On the Advantage and Disadvantage of History for Life

"Vom Nutzen und Nachtheil der Historie für das Leben," 1874. Reprinted in Unzeitgemässe Betrachtungen, 1876. Recommended Translation: On the Advantage and Disadvantage of History for Life, trans. Peter Preuss, Hackett, 1980.

Excerpt:

“Moreover I hate everything which merely instructs me without increasing or directly quickening my activity.” These are Goethe’s words with which, as with a boldly expressed ceterum censeo, we may begin our consideration of the worth and worthlessness of history. Our aim will be to show why instruction which fails to quicken activity, why knowledge which enfeebles activity, why history as a costly intellectual excess and luxury must, in the spirit of Goethe’s words, be seriously hated; for we still lack what is most necessary, and superfluous excess is the enemy of the necessary. Certainly we need history. But our need for history is quite different from that of the spoiled idler in the garden of knowledge, even if he in his refinement looks down on our rude and graceless requirements and needs. That is, we require history for life and action, not for the smug avoiding of life and action, or even to whitewash a selfish life and cowardly, bad acts.
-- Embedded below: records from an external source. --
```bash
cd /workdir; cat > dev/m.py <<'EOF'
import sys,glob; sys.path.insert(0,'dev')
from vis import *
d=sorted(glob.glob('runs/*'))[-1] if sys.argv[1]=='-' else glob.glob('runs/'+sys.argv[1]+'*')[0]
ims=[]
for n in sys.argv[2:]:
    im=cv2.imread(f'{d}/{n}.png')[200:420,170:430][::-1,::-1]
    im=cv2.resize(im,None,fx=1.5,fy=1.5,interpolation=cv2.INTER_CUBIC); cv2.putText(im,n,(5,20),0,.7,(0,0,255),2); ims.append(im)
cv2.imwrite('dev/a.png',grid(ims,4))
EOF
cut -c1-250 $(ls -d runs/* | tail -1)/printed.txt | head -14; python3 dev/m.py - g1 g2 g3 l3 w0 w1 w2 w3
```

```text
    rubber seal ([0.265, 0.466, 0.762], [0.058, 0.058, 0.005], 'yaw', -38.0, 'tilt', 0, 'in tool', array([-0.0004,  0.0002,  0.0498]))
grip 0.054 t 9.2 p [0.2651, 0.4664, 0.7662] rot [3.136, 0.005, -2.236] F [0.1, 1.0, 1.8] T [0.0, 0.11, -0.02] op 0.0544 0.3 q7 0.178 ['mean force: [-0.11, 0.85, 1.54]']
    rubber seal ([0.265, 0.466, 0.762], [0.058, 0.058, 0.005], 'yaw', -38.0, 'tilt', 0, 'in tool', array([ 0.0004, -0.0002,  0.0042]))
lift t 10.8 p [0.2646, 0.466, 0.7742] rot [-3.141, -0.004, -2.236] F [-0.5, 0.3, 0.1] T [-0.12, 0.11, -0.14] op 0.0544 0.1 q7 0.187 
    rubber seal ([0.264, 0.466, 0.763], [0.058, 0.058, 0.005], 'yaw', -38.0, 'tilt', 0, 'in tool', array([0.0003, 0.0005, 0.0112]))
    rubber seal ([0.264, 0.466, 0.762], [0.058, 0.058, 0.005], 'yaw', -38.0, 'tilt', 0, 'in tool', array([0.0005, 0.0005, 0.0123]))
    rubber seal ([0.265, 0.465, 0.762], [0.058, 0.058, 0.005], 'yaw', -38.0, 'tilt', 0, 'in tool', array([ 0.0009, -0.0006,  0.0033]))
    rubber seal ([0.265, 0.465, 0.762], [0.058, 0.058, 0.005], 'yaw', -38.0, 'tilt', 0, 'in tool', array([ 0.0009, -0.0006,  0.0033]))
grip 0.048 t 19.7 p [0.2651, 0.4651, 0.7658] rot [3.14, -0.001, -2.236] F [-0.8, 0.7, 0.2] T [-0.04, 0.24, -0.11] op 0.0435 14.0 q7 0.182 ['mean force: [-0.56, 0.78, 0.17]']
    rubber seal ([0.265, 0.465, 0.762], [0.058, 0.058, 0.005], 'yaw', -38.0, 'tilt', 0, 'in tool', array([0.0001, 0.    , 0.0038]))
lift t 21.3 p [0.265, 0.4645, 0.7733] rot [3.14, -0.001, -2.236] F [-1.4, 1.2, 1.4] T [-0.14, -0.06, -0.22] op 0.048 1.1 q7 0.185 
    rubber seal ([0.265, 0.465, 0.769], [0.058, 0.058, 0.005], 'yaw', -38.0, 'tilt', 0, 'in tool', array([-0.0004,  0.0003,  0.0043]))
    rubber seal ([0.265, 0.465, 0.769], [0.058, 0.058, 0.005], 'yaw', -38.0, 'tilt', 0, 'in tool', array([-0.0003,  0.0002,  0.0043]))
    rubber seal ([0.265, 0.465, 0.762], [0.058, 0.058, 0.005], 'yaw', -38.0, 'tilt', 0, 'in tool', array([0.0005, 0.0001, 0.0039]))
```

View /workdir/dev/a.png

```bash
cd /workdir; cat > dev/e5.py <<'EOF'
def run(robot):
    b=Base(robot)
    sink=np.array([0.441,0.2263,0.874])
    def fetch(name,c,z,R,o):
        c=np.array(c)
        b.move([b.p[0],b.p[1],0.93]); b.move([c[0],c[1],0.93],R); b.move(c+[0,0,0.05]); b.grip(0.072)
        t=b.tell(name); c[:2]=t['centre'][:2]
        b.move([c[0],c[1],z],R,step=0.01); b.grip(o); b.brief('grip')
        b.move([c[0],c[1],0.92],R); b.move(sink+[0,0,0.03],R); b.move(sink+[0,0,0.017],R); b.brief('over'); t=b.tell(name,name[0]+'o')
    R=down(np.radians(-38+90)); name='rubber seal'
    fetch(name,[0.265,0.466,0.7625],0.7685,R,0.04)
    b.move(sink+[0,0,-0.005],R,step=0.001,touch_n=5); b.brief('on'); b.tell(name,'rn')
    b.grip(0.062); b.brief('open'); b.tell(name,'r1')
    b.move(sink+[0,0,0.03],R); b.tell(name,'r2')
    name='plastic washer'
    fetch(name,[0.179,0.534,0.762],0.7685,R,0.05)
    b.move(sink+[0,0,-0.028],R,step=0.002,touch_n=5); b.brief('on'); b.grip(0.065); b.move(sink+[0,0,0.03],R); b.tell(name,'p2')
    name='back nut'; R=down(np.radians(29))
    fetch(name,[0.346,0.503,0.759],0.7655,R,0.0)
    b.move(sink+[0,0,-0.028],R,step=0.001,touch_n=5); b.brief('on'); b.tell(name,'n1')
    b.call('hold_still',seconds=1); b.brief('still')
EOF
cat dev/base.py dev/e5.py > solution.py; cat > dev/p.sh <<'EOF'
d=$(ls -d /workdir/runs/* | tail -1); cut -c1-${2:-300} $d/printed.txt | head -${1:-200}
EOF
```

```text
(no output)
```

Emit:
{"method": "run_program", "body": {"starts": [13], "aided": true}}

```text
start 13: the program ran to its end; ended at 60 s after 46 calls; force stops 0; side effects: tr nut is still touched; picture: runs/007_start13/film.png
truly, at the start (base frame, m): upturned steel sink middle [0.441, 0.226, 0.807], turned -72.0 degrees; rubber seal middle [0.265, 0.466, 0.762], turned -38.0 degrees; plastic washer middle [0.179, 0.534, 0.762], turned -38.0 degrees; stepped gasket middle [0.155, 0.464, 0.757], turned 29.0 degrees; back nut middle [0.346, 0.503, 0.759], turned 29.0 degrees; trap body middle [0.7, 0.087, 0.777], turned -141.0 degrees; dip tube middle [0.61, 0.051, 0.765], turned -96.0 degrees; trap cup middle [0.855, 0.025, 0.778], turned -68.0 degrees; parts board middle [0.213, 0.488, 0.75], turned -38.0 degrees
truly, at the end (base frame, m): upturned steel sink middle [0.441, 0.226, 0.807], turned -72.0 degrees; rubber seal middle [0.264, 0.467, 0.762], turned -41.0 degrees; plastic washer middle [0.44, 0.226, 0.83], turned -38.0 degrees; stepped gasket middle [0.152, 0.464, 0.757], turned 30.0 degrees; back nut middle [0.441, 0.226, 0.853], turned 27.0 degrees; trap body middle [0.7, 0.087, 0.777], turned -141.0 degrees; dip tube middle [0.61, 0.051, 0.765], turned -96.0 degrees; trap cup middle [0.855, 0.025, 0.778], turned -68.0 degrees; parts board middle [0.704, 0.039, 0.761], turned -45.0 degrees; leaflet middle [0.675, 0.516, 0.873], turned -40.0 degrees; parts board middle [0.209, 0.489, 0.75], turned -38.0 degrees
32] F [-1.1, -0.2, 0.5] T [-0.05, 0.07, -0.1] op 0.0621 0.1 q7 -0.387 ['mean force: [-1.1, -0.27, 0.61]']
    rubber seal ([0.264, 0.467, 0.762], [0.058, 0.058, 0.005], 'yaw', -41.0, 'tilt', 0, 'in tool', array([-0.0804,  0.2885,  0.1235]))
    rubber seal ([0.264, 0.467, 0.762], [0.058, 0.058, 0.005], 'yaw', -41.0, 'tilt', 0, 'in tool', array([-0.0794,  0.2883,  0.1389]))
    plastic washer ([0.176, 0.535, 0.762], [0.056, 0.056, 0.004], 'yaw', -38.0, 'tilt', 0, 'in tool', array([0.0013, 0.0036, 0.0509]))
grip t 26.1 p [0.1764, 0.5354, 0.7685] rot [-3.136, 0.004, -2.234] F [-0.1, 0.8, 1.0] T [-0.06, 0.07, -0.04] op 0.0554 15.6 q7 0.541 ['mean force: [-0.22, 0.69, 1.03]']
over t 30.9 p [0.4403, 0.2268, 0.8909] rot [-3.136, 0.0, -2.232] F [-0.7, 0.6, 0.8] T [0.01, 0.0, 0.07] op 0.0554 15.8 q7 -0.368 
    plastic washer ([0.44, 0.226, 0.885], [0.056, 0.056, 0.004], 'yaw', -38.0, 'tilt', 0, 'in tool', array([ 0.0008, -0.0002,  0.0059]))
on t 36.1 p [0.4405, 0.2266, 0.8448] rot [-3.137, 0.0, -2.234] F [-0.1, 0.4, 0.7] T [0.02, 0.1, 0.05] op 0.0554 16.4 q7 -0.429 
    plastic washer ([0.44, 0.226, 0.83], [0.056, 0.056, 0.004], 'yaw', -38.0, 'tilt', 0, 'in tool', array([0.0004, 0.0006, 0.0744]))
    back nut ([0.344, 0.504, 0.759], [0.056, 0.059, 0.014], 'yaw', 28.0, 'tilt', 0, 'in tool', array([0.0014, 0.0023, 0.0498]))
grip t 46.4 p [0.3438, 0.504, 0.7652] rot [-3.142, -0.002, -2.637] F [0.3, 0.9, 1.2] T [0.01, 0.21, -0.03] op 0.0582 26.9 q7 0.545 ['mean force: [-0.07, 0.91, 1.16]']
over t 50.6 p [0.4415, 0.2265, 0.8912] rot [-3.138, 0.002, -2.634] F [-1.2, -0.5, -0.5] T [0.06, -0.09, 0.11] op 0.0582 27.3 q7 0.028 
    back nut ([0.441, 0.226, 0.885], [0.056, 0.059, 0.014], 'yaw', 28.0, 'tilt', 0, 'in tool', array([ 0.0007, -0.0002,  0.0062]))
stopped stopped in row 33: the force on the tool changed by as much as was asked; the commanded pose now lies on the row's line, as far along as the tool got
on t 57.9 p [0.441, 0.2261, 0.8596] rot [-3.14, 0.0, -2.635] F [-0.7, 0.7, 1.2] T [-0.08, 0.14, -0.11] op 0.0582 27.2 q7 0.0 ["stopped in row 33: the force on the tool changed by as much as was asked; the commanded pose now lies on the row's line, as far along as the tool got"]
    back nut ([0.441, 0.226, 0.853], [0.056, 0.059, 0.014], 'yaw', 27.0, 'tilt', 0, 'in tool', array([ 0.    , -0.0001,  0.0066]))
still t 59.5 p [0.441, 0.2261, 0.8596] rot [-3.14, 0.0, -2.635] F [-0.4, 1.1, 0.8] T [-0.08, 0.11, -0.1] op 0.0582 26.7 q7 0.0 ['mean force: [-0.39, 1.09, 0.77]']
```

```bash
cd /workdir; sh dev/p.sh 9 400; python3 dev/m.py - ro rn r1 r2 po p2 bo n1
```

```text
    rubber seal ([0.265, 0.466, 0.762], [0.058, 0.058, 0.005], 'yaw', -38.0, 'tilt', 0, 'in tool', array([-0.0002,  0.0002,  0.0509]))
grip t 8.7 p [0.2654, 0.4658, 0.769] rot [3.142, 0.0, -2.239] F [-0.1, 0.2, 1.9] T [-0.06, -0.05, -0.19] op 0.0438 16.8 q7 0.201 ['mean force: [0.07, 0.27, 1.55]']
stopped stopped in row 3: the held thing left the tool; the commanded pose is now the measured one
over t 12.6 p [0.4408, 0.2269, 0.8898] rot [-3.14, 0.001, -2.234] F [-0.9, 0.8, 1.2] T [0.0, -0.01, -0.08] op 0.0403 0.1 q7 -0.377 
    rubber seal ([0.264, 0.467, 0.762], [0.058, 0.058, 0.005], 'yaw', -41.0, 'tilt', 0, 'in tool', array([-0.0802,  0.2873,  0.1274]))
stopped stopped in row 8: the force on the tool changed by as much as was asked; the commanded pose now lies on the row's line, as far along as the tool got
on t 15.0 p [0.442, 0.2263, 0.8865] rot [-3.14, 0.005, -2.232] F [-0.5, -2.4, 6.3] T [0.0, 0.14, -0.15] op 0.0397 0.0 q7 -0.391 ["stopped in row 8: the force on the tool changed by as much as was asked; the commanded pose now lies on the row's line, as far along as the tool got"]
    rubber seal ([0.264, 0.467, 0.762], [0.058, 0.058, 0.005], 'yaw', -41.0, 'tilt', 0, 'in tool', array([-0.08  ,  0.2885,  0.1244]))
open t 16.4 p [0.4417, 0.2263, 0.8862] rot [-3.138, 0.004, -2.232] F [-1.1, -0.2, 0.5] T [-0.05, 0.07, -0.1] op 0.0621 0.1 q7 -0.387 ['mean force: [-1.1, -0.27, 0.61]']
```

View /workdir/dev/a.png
Only so far as history serves life will we serve it: but there is a degree of doing history and an estimation of it which brings with it a withering and degenerating of life: a phenomenon which is now as necessary as it may be painful to bring to consciousness through some remarkable symptoms of our age.

Online:
Amazon (Recommended Translation)
Nietzsche Source (German, Free Access)
Archive.org (Recommended Translation, Free Access) [pdf]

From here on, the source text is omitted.